Introduction: Tuberculosis (TB), caused by *Mycobacterium tuberculosis*, is a leading infectious disease. AIM: To study the estimation of serum magnesium level in newly diagnosed pulmonary tuberculosis and its correlation with the stage of pulmonary tuberculosis and compare with controls. Methodology: The study will be conducted on patients attending the Department of Pulmonary Medicine at Sardar Patel Medical College & PBM Hospital, Bikaner. It is designed as a hospital-based case-control prospective study. Result: Our study showed that the mean serum magnesium levels were significantly lower in patients with more severe pulmonary tuberculosis, with lower levels observed in cavitary lesions compared to non-cavitary lesions, consistent with findings from previous studies. Conclusion: The study found a significant inverse relationship between serum magnesium levels and the severity of pulmonary tuberculosis, suggesting that serum magnesium could be a useful indicator of disease severity and highlighting the potential benefit of magnesium supplementation in tuberculosis patients.
Tuberculosis (TB), caused by *Mycobacterium tuberculosis*, is a leading infectious disease that contributes to significant morbidity and mortality, particularly in developing countries1,2. India bears a large share of the global TB burden, accounting for one-fifth of cases and nearly 0.4 million deaths annually3. The global rise in TB cases, which began during the COVID-19 pandemic, has slowed, with 10.8 million cases reported in 2023, primarily affecting South-East Asia, Africa, and the Western Pacific regions4.

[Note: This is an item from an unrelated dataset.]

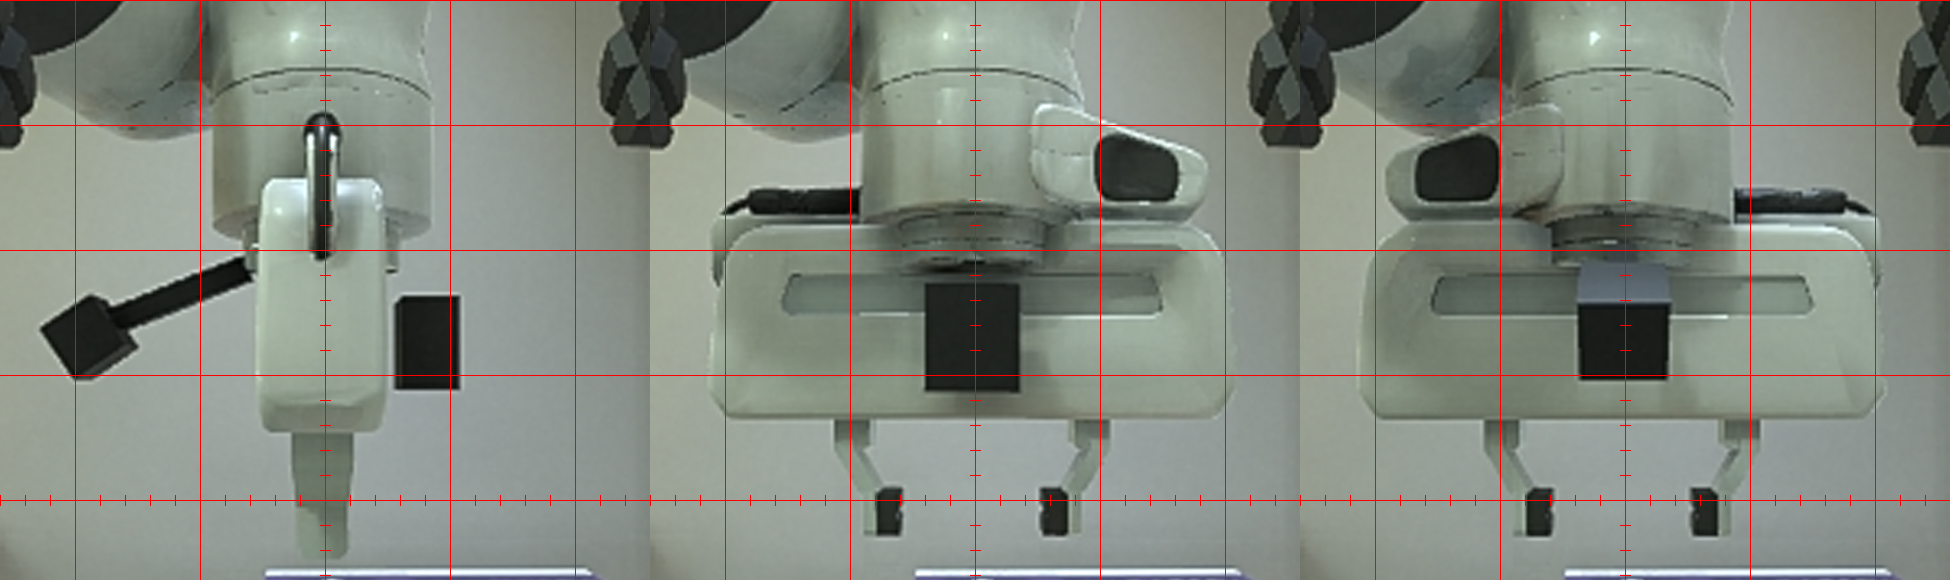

This data indicates the need to strengthen strategies for infection control, identification and management of TB patients, in addition to effective chemotherapy to reduce TB related morbidity and mortality. Bacilli load falls drastically in the expelled sputum soon after initiating TB treatment, containing rifampicin and isoniazid5,6. It cuts down the chain of transmission thus, reducing the further spread of tuberculosis7-10. While most TB patients become smear or culture negative after two to three months of DOTS therapy, approximately 10% remain culture-positive after two months, continuing the chain of transmission. Delayed smear conversion is linked to poor treatment outcomes and relapse within two years, with risk factors including cavitary lesions, high AFB load, multi-drug resistant TB, older age, diabetes, and delayed treatment initiation. These factors contribute to the persistence of infectiousness and challenges in TB management11-12.Many of the essential trace elements like copper, zinc, magnesium influence the function of the immune system13.Magnesium is extremely essential for life and is present as intracellular ion in all living cells and tissues14.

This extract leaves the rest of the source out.